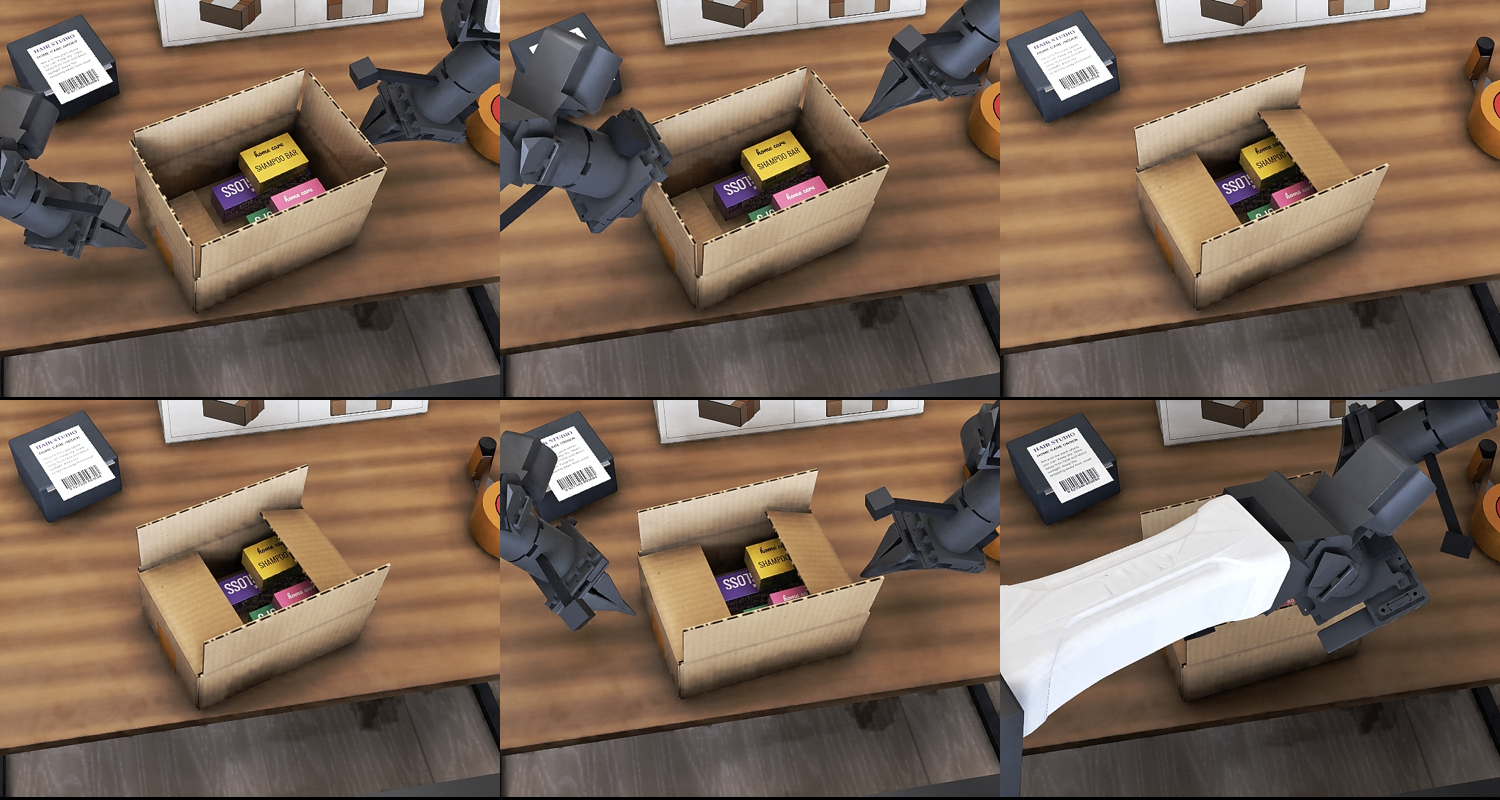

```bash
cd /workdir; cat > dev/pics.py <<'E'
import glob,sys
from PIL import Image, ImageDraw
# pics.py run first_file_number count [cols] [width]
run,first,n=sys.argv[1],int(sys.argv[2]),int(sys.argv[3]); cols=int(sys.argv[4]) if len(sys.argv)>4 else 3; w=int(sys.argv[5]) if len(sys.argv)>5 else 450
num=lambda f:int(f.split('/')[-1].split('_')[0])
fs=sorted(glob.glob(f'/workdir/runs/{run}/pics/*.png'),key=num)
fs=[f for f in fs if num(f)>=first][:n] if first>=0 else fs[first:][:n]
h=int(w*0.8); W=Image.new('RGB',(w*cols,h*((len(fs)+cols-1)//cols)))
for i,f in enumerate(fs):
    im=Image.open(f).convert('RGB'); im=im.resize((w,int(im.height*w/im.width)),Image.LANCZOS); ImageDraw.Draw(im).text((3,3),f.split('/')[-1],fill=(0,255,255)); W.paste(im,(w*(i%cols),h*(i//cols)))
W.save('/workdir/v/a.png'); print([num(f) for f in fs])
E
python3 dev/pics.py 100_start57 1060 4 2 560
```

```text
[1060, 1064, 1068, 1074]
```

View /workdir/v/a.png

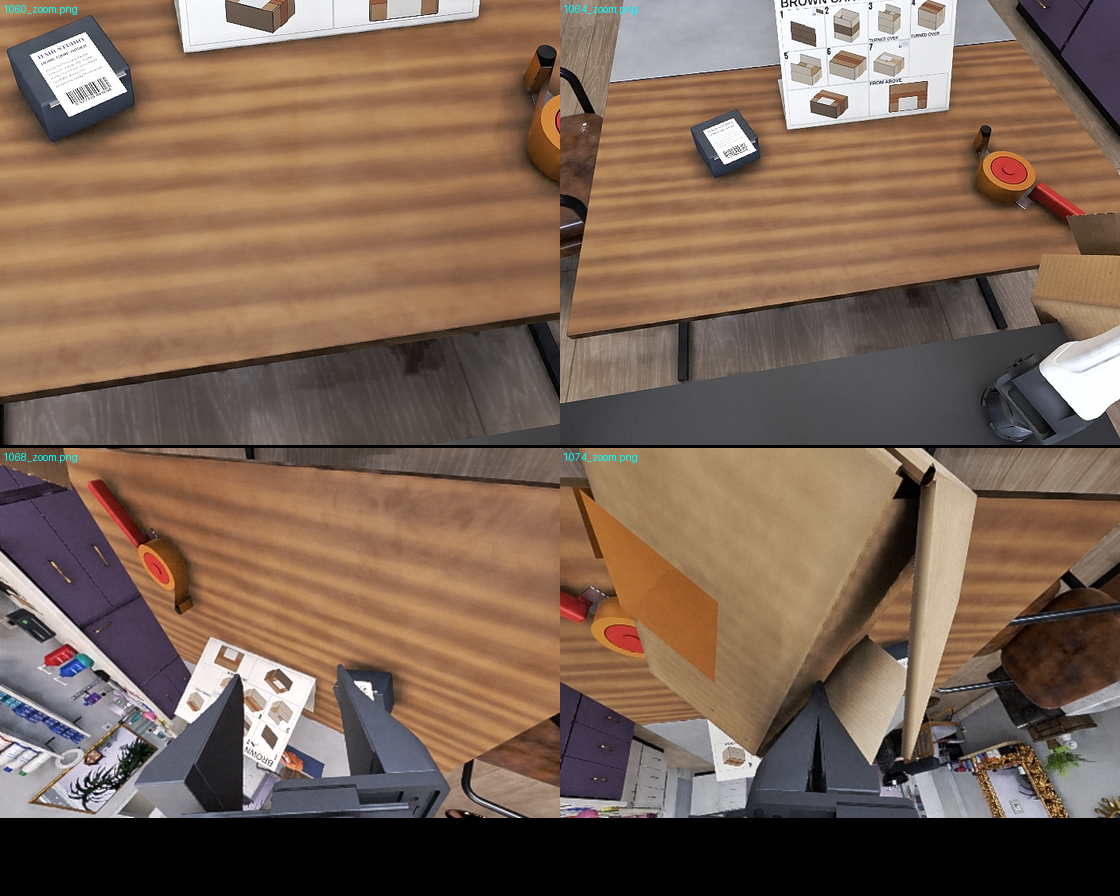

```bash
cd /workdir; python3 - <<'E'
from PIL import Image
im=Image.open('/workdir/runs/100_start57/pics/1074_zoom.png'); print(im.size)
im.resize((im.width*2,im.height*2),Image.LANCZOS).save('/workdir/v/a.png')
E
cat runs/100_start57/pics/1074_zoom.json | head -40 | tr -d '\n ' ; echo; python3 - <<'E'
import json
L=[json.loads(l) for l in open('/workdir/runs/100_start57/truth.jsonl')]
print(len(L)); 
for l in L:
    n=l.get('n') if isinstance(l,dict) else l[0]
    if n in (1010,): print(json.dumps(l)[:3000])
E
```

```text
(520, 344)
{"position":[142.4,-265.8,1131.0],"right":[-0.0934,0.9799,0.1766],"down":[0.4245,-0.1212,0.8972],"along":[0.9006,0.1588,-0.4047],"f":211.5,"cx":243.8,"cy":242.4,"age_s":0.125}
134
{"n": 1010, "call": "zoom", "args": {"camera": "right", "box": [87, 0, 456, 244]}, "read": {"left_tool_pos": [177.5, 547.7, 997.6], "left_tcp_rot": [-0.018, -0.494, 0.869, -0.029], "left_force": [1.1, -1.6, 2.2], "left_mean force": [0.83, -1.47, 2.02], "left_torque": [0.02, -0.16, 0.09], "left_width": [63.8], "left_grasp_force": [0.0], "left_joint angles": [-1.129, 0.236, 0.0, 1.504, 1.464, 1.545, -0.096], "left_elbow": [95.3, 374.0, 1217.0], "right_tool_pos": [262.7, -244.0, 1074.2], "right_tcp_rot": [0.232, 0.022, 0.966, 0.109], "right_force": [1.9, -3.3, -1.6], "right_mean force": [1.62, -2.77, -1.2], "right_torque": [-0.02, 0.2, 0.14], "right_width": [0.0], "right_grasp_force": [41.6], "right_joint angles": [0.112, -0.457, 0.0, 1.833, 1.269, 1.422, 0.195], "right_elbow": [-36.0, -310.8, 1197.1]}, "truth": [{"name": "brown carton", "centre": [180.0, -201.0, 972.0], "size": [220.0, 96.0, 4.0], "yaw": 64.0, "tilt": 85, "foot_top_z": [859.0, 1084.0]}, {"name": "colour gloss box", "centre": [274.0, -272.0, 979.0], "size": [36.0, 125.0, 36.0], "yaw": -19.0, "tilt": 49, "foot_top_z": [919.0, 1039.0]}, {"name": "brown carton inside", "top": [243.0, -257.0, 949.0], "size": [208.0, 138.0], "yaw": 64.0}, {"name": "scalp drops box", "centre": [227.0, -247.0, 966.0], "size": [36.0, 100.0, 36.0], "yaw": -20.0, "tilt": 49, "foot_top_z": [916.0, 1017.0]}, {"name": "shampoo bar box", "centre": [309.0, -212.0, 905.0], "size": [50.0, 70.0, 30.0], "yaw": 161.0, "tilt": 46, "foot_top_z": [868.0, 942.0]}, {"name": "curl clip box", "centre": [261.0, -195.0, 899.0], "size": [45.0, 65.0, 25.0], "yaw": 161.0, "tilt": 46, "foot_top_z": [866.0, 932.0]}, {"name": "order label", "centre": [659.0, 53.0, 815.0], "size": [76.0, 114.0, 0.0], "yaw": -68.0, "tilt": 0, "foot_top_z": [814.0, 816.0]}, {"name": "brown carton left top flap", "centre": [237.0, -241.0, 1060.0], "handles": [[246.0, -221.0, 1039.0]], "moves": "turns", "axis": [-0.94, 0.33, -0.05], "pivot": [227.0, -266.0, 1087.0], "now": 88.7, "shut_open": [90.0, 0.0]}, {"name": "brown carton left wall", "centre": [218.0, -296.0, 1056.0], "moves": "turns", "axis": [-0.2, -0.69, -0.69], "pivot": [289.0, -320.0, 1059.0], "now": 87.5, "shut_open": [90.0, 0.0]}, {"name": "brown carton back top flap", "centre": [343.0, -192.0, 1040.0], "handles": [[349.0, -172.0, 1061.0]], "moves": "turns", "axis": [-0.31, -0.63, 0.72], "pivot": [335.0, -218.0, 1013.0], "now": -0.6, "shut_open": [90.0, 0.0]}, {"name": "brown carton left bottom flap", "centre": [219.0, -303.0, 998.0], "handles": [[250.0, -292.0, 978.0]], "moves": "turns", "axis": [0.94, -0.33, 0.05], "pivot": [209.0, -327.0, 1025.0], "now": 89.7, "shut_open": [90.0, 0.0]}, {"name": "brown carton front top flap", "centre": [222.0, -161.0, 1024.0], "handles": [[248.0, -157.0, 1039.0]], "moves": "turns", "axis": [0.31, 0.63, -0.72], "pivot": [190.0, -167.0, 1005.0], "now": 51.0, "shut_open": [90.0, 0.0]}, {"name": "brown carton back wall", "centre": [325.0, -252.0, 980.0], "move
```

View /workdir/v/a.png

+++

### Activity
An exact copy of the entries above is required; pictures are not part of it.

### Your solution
```bash
cd /workdir; cat > dev/pics.py <<'E'
import glob,sys
from PIL import Image, ImageDraw
# pics.py run first_file_number count [cols] [width]
run,first,n=sys.argv[1],int(sys.argv[2]),int(sys.argv[3]); cols=int(sys.argv[4]) if len(sys.argv)>4 else 3; w=int(sys.argv[5]) if len(sys.argv)>5 else 450
num=lambda f:int(f.split('/')[-1].split('_')[0])
fs=sorted(glob.glob(f'/workdir/runs/{run}/pics/*.png'),key=num)
fs=[f for f in fs if num(f)>=first][:n] if first>=0 else fs[first:][:n]
h=int(w*0.8); W=Image.new('RGB',(w*cols,h*((len(fs)+cols-1)//cols)))
for i,f in enumerate(fs):
    im=Image.open(f).convert('RGB'); im=im.resize((w,int(im.height*w/im.width)),Image.LANCZOS); ImageDraw.Draw(im).text((3,3),f.split('/')[-1],fill=(0,255,255)); W.paste(im,(w*(i%cols),h*(i//cols)))
W.save('/workdir/v/a.png'); print([num(f) for f in fs])
E
python3 dev/pics.py 100_start57 1060 4 2 560
```

```text
[1060, 1064, 1068, 1074]
```

View /workdir/v/a.png


```bash
cd /workdir; python3 - <<'E'
from PIL import Image
im=Image.open('/workdir/runs/100_start57/pics/1074_zoom.png'); print(im.size)
im.resize((im.width*2,im.height*2),Image.LANCZOS).save('/workdir/v/a.png')
E
cat runs/100_start57/pics/1074_zoom.json | head -40 | tr -d '\n ' ; echo; python3 - <<'E'
import json
L=[json.loads(l) for l in open('/workdir/runs/100_start57/truth.jsonl')]
print(len(L)); 
for l in L:
    n=l.get('n') if isinstance(l,dict) else l[0]
    if n in (1010,): print(json.dumps(l)[:3000])
E
```

```text
(520, 344)
{"position":[142.4,-265.8,1131.0],"right":[-0.0934,0.9799,0.1766],"down":[0.4245,-0.1212,0.8972],"along":[0.9006,0.1588,-0.4047],"f":211.5,"cx":243.8,"cy":242.4,"age_s":0.125}
134
{"n": 1010, "call": "zoom", "args": {"camera": "right", "box": [87, 0, 456, 244]}, "read": {"left_tool_pos": [177.5, 547.7, 997.6], "left_tcp_rot": [-0.018, -0.494, 0.869, -0.029], "left_force": [1.1, -1.6, 2.2], "left_mean force": [0.83, -1.47, 2.02], "left_torque": [0.02, -0.16, 0.09], "left_width": [63.8], "left_grasp_force": [0.0], "left_joint angles": [-1.129, 0.236, 0.0, 1.504, 1.464, 1.545, -0.096], "left_elbow": [95.3, 374.0, 1217.0], "right_tool_pos": [262.7, -244.0, 1074.2], "right_tcp_rot": [0.232, 0.022, 0.966, 0.109], "right_force": [1.9, -3.3, -1.6], "right_mean force": [1.62, -2.77, -1.2], "right_torque": [-0.02, 0.2, 0.14], "right_width": [0.0], "right_grasp_force": [41.6], "right_joint angles": [0.112, -0.457, 0.0, 1.833, 1.269, 1.422, 0.195], "right_elbow": [-36.0, -310.8, 1197.1]}, "truth": [{"name": "brown carton", "centre": [180.0, -201.0, 972.0], "size": [220.0, 96.0, 4.0], "yaw": 64.0, "tilt": 85, "foot_top_z": [859.0, 1084.0]}, {"name": "colour gloss box", "centre": [274.0, -272.0, 979.0], "size": [36.0, 125.0, 36.0], "yaw": -19.0, "tilt": 49, "foot_top_z": [919.0, 1039.0]}, {"name": "brown carton inside", "top": [243.0, -257.0, 949.0], "size": [208.0, 138.0], "yaw": 64.0}, {"name": "scalp drops box", "centre": [227.0, -247.0, 966.0], "size": [36.0, 100.0, 36.0], "yaw": -20.0, "tilt": 49, "foot_top_z": [916.0, 1017.0]}, {"name": "shampoo bar box", "centre": [309.0, -212.0, 905.0], "size": [50.0, 70.0, 30.0], "yaw": 161.0, "tilt": 46, "foot_top_z": [868.0, 942.0]}, {"name": "curl clip box", "centre": [261.0, -195.0, 899.0], "size": [45.0, 65.0, 25.0], "yaw": 161.0, "tilt": 46, "foot_top_z": [866.0, 932.0]}, {"name": "order label", "centre": [659.0, 53.0, 815.0], "size": [76.0, 114.0, 0.0], "yaw": -68.0, "tilt": 0, "foot_top_z": [814.0, 816.0]}, {"name": "brown carton left top flap", "centre": [237.0, -241.0, 1060.0], "handles": [[246.0, -221.0, 1039.0]], "moves": "turns", "axis": [-0.94, 0.33, -0.05], "pivot": [227.0, -266.0, 1087.0], "now": 88.7, "shut_open": [90.0, 0.0]}, {"name": "brown carton left wall", "centre": [218.0, -296.0, 1056.0], "moves": "turns", "axis": [-0.2, -0.69, -0.69], "pivot": [289.0, -320.0, 1059.0], "now": 87.5, "shut_open": [90.0, 0.0]}, {"name": "brown carton back top flap", "centre": [343.0, -192.0, 1040.0], "handles": [[349.0, -172.0, 1061.0]], "moves": "turns", "axis": [-0.31, -0.63, 0.72], "pivot": [335.0, -218.0, 1013.0], "now": -0.6, "shut_open": [90.0, 0.0]}, {"name": "brown carton left bottom flap", "centre": [219.0, -303.0, 998.0], "handles": [[250.0, -292.0, 978.0]], "moves": "turns", "axis": [0.94, -0.33, 0.05], "pivot": [209.0, -327.0, 1025.0], "now": 89.7, "shut_open": [90.0, 0.0]}, {"name": "brown carton front top flap", "centre": [222.0, -161.0, 1024.0], "handles": [[248.0, -157.0, 1039.0]], "moves": "turns", "axis": [0.31, 0.63, -0.72], "pivot": [190.0, -167.0, 1005.0], "now": 51.0, "shut_open": [90.0, 0.0]}, {"name": "brown carton back wall", "centre": [325.0, -252.0, 980.0], "move
```

View /workdir/v/a.png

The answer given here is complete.